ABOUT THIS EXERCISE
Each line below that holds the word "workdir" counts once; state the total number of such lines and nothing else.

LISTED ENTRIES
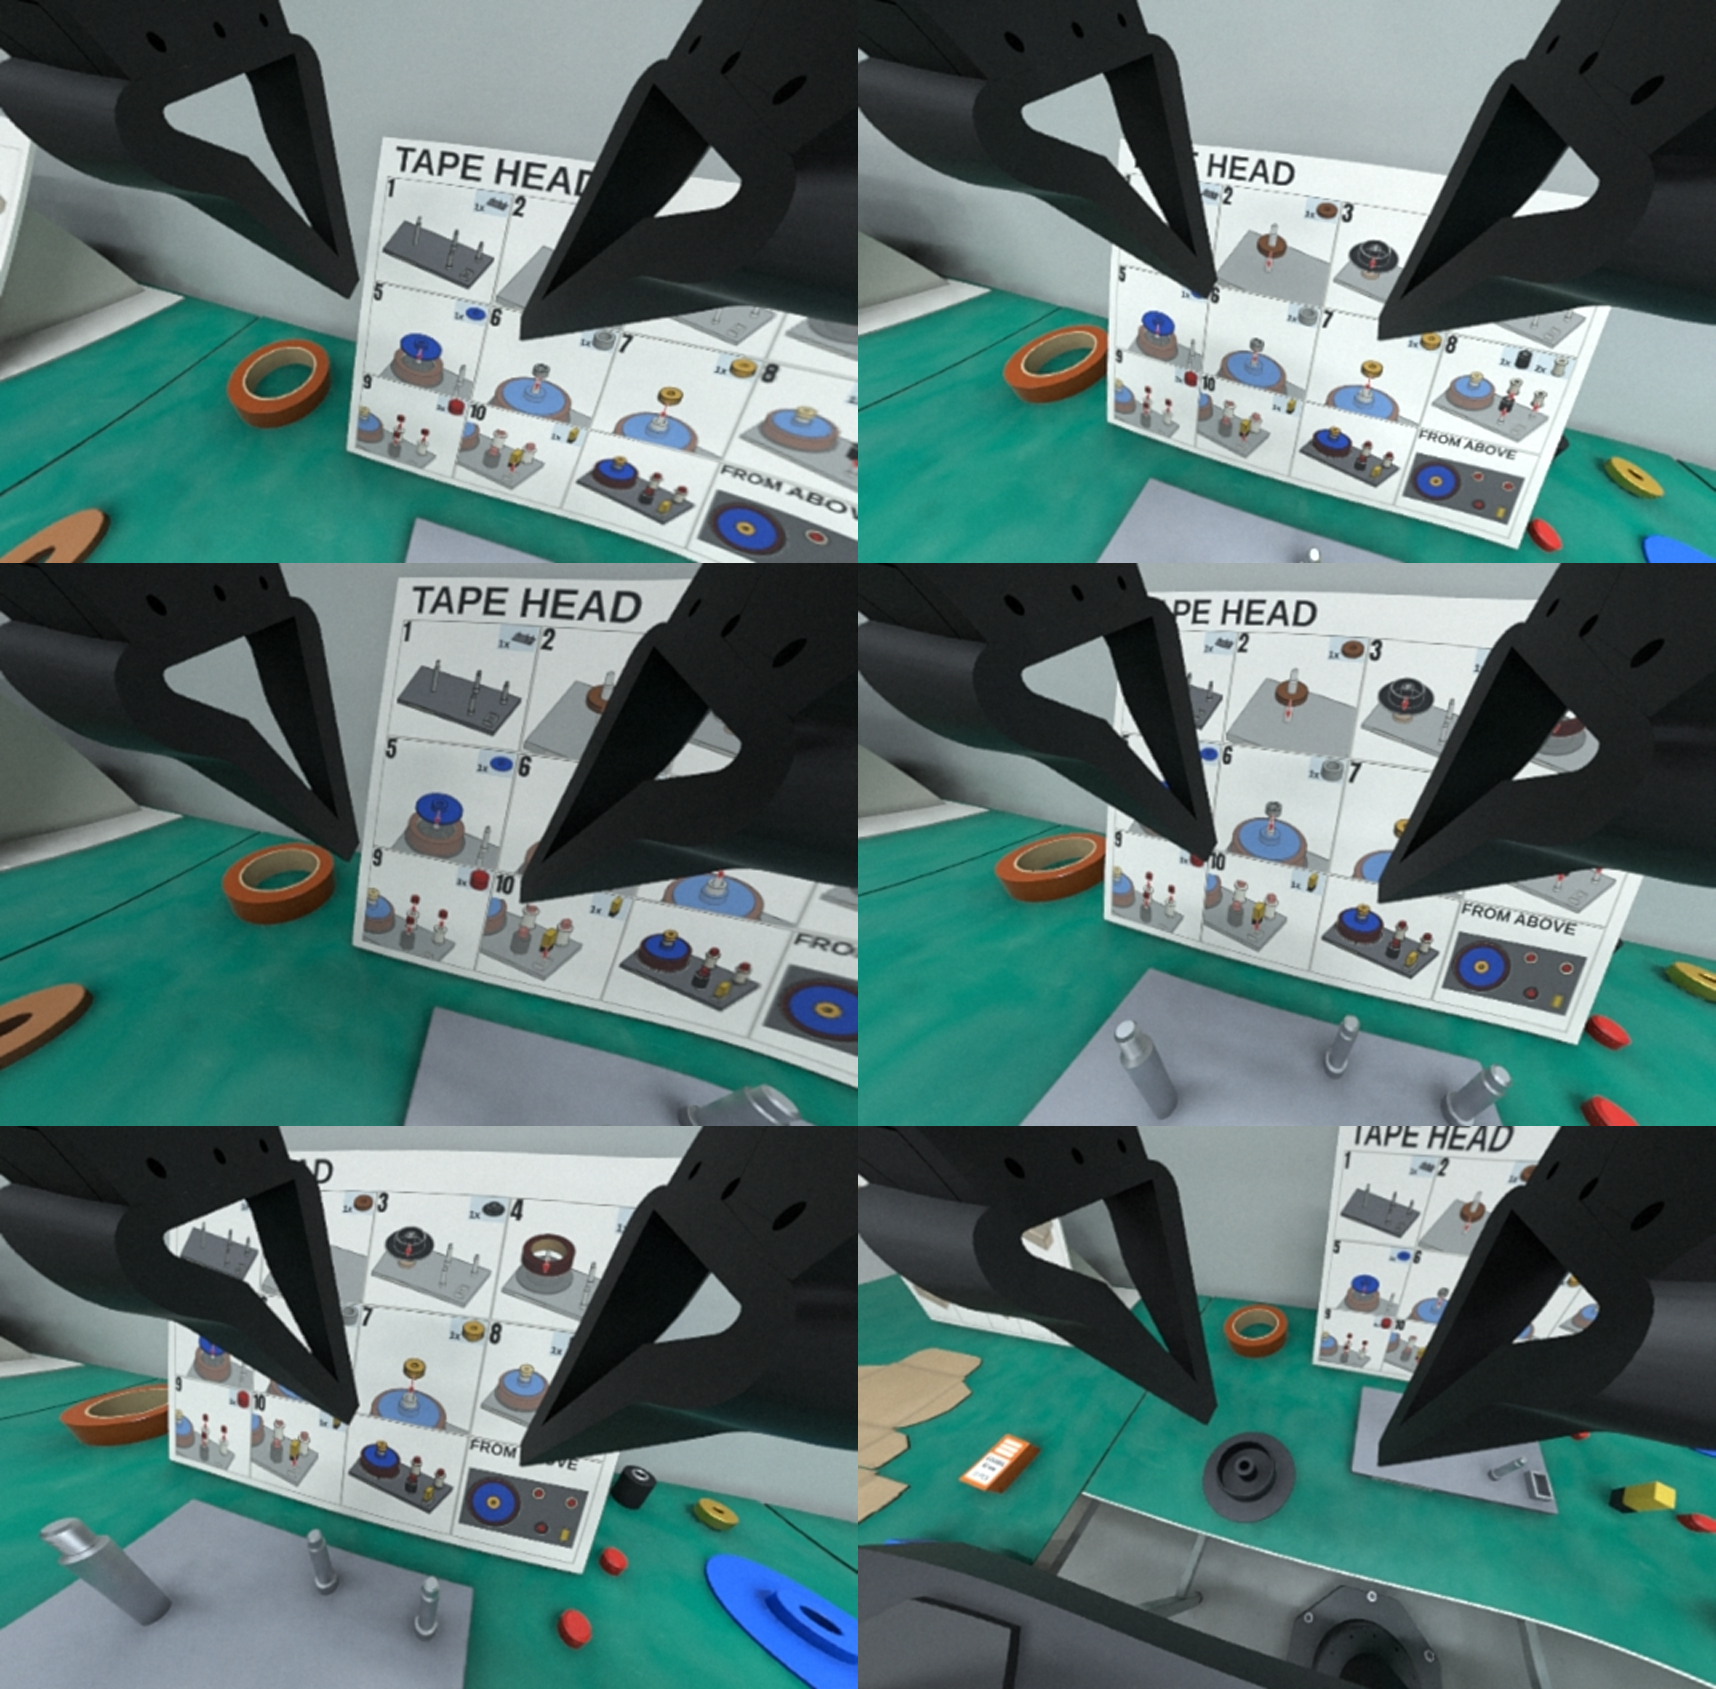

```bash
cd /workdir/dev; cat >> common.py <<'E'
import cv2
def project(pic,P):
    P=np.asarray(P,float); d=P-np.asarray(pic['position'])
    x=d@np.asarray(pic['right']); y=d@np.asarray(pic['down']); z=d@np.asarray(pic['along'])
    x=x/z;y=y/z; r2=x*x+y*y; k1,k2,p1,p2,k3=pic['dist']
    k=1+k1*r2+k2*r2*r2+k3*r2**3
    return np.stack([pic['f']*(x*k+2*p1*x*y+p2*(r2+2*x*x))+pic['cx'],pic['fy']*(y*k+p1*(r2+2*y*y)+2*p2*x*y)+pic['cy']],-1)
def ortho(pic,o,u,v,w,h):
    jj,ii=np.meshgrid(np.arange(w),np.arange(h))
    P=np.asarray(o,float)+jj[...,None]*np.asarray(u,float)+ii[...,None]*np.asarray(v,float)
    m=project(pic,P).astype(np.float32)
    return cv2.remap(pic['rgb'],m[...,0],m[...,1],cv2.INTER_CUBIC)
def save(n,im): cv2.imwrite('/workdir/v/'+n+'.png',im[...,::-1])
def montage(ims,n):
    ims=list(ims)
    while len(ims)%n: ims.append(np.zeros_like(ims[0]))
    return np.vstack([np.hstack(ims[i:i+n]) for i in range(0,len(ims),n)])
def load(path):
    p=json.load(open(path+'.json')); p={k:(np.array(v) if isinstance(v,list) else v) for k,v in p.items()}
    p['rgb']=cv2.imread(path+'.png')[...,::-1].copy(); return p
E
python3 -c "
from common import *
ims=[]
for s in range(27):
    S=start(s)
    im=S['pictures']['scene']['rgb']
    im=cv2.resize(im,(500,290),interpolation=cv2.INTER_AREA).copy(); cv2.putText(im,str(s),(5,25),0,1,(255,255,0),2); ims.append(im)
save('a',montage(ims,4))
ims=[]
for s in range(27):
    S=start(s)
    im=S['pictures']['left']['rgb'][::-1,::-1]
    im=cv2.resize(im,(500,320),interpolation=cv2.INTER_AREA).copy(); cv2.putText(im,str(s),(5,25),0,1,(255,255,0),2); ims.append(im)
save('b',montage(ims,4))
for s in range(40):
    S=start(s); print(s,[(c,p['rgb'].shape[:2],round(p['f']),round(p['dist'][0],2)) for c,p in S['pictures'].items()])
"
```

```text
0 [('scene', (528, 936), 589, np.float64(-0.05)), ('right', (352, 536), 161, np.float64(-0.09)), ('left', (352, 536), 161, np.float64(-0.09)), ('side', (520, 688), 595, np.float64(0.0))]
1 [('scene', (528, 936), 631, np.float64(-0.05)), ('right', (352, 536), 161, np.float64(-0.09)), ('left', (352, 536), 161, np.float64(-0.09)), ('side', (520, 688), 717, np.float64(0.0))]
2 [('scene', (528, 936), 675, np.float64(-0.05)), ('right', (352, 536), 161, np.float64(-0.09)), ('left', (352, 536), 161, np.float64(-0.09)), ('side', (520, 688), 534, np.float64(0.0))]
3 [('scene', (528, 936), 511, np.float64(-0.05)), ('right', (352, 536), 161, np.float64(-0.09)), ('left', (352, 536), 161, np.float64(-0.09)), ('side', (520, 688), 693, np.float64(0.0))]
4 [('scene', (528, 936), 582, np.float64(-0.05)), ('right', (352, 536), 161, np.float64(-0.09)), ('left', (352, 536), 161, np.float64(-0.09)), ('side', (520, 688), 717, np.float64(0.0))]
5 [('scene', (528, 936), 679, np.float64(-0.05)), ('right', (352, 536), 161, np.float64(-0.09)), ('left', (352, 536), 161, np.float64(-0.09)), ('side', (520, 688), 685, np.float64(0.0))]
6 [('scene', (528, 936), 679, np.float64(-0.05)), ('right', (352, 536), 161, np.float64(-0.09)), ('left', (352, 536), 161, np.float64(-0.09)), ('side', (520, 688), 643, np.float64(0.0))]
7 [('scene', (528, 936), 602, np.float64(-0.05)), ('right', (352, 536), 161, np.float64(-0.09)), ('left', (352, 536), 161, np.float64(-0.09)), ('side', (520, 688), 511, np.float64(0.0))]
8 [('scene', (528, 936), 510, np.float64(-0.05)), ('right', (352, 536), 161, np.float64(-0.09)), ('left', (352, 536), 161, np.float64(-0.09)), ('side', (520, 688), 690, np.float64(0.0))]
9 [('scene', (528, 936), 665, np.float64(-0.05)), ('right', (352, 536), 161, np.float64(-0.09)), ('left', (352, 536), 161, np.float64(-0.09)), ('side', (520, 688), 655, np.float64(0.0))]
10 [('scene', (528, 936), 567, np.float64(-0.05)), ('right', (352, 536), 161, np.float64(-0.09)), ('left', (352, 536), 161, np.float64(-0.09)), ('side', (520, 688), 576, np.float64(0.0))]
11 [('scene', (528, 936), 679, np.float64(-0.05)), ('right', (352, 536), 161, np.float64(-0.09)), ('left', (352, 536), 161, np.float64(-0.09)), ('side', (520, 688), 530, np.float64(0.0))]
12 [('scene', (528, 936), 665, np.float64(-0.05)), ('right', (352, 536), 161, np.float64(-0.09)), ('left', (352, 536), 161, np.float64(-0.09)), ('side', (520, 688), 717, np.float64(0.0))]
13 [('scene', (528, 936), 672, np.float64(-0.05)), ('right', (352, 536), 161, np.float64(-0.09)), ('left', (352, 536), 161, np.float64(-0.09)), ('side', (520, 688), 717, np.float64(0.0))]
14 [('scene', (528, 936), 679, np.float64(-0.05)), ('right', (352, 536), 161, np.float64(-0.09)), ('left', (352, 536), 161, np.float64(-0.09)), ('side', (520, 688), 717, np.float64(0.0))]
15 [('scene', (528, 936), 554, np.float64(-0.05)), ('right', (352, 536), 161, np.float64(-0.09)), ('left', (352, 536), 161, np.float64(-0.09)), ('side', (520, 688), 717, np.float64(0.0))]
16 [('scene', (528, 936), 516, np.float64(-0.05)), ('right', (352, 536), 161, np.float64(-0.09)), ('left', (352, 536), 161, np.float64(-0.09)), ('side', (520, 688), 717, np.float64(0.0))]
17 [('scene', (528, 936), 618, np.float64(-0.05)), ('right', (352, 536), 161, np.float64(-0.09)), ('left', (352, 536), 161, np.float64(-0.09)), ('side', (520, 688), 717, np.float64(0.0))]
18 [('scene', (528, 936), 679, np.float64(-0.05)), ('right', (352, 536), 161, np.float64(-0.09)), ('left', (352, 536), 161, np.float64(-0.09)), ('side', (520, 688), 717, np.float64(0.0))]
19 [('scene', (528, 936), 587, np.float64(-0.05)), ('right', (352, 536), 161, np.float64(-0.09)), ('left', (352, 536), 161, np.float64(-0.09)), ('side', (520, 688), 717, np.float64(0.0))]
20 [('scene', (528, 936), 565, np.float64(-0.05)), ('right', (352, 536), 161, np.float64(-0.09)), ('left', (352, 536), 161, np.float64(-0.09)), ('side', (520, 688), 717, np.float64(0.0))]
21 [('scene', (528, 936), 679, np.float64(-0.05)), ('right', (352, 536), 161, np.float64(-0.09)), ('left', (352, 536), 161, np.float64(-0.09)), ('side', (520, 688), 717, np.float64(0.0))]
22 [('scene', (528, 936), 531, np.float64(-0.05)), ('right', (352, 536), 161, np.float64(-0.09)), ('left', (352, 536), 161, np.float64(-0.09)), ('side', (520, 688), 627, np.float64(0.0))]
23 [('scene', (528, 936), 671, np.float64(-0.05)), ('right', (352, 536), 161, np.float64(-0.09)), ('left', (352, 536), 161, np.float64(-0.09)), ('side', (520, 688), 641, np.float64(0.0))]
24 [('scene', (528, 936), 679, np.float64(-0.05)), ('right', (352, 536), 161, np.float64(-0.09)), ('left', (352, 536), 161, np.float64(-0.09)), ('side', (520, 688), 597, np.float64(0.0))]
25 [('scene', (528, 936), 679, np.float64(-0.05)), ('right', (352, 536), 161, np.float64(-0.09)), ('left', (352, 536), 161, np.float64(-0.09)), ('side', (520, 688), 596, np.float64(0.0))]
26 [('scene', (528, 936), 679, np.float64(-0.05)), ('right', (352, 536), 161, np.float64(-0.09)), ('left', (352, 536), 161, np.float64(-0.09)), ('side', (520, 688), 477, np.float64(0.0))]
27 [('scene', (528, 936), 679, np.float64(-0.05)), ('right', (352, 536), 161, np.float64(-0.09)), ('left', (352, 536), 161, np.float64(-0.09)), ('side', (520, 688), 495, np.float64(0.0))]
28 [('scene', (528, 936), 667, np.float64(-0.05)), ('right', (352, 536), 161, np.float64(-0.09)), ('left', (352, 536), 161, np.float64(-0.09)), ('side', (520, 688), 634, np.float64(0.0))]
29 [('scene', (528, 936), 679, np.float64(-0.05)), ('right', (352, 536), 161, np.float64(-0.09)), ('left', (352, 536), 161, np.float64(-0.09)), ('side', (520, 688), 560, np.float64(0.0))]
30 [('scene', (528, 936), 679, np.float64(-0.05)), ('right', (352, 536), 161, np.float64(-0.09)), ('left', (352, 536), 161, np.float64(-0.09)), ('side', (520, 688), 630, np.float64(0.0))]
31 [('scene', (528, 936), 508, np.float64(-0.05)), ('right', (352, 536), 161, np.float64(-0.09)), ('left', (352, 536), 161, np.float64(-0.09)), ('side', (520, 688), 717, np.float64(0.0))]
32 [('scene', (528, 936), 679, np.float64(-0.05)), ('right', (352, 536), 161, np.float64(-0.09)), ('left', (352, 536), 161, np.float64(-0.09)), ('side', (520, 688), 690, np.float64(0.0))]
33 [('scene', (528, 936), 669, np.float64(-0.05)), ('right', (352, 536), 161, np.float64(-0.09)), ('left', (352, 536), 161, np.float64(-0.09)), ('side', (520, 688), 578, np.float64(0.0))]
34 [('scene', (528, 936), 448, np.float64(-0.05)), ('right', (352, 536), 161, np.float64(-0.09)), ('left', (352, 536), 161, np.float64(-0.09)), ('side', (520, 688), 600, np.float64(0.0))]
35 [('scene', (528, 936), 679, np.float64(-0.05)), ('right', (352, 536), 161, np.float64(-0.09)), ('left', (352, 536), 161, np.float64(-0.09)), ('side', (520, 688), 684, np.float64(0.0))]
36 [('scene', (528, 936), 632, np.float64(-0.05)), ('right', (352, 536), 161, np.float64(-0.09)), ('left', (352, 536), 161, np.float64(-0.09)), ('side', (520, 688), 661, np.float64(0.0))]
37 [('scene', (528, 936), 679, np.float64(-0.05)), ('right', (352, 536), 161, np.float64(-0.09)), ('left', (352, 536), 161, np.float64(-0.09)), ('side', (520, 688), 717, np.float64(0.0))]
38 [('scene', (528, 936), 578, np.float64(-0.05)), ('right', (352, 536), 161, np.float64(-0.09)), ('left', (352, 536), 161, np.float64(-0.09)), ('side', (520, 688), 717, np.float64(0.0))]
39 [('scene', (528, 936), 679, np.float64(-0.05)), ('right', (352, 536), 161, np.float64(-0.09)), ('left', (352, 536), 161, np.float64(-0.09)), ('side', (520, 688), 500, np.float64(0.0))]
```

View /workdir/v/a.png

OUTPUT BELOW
3